Of course, there’s always the chance of a better offer from another Canadian company too, but employers are a bit better protected on this front. When you hire a foreign worker, Pearse explains, you hold the papers allowing that person to work in Canada, so he or she cannot easily change jobs without your agreement. If the person leaves for the U.S., though, you have no recourse.

ANTICIPATING WORKER NEEDS

Nor would there be much you could do if your employee decided to quit and return home, and that temptation must surely strike many people who leave their families to work in a strange (not to mention cold) country. Of course, many who come to Canada do so to escape unemployment or political turmoil, but the culture shock can still be too much for some of them. Though you can’t stop someone from returning home, you can try to make the settling in process as painless as possible.

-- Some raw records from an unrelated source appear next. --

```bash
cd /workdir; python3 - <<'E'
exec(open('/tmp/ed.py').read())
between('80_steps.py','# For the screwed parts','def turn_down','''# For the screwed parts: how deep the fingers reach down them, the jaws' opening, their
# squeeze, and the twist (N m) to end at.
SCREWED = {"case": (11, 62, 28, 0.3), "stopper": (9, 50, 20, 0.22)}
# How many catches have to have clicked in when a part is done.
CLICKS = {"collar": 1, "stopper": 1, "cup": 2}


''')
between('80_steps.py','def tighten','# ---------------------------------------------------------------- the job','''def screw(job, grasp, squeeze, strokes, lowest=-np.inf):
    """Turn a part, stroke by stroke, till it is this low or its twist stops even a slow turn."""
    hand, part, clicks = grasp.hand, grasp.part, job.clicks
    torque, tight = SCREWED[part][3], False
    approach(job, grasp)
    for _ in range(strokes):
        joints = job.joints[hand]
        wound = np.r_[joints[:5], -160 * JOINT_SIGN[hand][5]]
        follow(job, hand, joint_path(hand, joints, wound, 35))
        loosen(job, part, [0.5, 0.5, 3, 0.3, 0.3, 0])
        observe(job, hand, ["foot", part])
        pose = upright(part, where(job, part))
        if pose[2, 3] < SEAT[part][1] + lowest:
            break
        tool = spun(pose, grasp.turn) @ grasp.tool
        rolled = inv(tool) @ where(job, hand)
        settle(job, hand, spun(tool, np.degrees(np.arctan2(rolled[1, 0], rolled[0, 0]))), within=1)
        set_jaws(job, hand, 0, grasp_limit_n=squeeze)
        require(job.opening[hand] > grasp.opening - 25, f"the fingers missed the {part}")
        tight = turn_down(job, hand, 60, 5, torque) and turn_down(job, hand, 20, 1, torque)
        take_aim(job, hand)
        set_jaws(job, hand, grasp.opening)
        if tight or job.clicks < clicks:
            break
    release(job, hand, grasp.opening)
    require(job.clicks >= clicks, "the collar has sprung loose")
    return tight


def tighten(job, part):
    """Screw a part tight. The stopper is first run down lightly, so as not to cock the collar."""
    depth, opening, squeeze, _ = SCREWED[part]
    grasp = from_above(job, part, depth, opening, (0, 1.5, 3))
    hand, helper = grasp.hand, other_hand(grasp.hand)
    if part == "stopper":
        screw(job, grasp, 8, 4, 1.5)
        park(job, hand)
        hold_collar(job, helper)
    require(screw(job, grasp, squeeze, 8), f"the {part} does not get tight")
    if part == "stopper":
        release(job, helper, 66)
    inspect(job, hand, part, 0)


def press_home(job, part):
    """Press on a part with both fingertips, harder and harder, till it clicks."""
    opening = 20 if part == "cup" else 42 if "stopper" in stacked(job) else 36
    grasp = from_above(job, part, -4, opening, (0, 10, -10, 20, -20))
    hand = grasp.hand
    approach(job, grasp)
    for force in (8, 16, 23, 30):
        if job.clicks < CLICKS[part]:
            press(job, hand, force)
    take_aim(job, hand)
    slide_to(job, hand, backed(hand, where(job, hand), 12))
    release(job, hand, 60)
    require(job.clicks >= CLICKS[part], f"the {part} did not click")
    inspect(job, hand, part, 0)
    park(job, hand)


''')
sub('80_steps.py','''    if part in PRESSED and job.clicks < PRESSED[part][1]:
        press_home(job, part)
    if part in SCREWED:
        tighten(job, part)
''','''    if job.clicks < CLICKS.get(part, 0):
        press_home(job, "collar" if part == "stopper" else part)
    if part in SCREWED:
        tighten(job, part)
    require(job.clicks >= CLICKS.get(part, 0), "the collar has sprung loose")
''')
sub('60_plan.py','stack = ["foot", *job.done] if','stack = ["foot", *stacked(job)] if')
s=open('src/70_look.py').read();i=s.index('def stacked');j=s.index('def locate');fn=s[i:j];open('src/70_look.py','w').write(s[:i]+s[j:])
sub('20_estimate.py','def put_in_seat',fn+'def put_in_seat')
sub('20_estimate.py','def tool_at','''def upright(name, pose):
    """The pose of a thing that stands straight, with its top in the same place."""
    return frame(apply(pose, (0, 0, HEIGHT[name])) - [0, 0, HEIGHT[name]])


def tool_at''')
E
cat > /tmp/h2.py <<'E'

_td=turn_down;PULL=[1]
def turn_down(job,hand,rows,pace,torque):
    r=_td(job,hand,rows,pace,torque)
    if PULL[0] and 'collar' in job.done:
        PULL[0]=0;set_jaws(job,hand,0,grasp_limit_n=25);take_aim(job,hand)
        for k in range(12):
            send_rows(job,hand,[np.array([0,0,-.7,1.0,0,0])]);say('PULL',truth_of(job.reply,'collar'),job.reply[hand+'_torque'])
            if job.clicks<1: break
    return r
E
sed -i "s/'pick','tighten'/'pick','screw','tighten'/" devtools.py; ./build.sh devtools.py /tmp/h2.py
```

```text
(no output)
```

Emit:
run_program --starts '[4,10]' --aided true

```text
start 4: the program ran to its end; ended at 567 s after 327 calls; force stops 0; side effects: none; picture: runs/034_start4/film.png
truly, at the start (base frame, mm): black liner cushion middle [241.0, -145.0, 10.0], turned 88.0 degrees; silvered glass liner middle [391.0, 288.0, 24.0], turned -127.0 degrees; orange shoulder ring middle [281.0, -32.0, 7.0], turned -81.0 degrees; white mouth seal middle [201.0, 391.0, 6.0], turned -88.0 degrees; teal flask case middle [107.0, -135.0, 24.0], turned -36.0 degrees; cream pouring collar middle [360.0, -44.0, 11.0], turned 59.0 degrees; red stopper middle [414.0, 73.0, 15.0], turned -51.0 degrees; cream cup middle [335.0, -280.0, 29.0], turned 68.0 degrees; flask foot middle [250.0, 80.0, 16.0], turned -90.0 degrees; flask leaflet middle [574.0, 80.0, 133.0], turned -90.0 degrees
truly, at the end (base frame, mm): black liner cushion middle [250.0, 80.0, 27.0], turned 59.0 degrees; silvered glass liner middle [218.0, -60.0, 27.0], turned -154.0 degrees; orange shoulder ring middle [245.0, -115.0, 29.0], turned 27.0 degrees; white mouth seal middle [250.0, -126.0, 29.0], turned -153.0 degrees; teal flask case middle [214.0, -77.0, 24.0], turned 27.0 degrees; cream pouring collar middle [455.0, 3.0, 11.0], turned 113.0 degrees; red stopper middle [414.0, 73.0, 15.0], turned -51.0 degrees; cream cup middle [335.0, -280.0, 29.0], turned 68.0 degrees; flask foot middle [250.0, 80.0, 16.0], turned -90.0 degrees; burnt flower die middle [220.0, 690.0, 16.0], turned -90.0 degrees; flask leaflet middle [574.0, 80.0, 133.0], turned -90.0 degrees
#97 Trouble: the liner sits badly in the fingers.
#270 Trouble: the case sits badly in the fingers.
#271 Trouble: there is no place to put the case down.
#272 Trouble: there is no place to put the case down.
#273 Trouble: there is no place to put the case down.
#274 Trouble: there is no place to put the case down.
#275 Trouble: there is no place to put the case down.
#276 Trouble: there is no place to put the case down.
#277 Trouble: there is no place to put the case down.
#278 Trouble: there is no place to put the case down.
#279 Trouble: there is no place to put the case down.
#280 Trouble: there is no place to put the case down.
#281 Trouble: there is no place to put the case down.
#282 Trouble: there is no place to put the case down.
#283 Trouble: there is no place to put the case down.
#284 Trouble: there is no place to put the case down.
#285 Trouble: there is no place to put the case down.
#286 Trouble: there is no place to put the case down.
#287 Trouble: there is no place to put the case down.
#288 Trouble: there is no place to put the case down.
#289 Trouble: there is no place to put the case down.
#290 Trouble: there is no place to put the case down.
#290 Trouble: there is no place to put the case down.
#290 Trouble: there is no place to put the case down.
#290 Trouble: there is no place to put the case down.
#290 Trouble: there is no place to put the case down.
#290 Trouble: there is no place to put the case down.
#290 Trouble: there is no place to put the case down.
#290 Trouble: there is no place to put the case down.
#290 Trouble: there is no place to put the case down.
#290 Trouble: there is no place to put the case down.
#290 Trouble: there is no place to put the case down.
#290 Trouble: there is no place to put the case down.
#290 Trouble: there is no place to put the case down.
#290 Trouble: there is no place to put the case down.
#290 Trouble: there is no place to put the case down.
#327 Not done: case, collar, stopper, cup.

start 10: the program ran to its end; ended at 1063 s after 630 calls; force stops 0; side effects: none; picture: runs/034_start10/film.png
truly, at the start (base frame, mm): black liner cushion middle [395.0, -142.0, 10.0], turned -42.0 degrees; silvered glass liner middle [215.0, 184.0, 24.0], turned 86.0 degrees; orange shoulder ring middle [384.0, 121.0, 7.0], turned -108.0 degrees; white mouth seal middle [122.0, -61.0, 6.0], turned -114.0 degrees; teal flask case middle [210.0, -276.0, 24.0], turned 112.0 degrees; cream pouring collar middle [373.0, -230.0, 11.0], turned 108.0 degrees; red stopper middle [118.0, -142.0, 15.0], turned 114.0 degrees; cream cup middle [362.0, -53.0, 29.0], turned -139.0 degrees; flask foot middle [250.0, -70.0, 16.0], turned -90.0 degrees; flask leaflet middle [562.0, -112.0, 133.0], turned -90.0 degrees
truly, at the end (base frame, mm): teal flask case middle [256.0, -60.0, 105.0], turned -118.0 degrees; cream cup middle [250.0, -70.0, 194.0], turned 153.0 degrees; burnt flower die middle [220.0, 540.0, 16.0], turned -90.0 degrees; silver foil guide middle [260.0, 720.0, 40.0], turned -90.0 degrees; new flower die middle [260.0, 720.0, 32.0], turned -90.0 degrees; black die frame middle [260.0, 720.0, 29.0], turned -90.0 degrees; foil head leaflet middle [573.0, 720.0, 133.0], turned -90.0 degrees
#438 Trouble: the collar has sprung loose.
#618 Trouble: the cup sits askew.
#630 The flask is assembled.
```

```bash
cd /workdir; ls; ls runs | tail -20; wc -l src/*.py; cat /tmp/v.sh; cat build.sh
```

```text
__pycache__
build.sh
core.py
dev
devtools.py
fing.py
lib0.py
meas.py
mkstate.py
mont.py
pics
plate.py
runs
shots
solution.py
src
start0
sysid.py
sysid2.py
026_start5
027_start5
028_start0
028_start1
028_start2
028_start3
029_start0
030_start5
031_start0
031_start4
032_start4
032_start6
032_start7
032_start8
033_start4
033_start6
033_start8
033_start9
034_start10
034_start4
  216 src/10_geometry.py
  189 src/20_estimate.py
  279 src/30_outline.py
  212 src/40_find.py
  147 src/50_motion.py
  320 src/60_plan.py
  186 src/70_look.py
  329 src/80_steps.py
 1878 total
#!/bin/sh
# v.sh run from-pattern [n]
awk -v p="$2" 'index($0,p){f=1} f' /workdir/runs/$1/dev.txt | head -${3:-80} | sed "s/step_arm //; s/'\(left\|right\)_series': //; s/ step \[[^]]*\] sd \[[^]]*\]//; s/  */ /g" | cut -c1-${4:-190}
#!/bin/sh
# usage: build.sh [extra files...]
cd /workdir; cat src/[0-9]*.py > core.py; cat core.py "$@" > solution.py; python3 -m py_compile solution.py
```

The employer should be prepared to meet some special needs when a foreign employee first arrives. “There’s somewhat of a culture shock,” observes Joshua Gold, an overseas recruiting specialist at Ward & Associates. There are also the practical problems of arriving in a new country. “Some of them don’t come over with a lot of clothes,” Gold says. They may also not have much cash, so employers sometimes have to advance money to help their new employees get through the first weeks.

To anticipate what other problems might arise, think carefully about the things you do every day and what problems you might have landing in a strange country where you don’t know the institutions or speak the language. The new arrival needs a driver’s license, a bank account, a telephone and a Social Insurance Number. He or she may need to learn how to make a long-distance call here – it doesn’t work quite the same way in every country – where to buy groceries, how to ride the subway. The list is daunting. “If you really want to do it right,” Gold says, “you have to be there to take care of people’s needs.”

Third parties can help here too. Mills notes that most cities have associations of people of different ethnic origins. Putting a newly arrived worker in touch with a local association from his or her country can help the person meet people with similar backgrounds and get settled in. Churches may be another source of support.

A recruiting firm may help you with this as well. IMIT, for instance, does all of this work when it hires the employees and then contracts them out to you, says Mills, and it will help with most of these things even if it simply helps you hire the people directly onto your own payroll.

Bassett downplays the acclimatization problems somewhat. People recruited to work in IT in Canada often speak fairly fluent English, he says, and “in general they’re getting paid fairly well.” New workers may have some adjustments to make, but often things are better for them here than they were at home. And if your firm is in the Toronto area, you have the benefit of bringing people to a multicultural city where few would feel out of place.

If you do your pre-hiring homework, check candidates’ qualifications carefully, have patience with the immigration process, and are prepared to do some initial hand-holding, recruiting overseas can be one way to overcome the shortage of technology skills at home. However, don’t expect it to be the answer to all your prayers.

“The world in general is becoming a little fished out for IT workers,” says CNC Global’s Gord Stein. He advises that you consider overseas recruiting as part of your hiring strategy, but don’t expect to meet all your needs this way. Whether at home or abroad, the skills you need may be hard to find.

Happy hunting.

Grant Buckler is a freelance writer specializing in information technology. He is based in Kingston, Ont.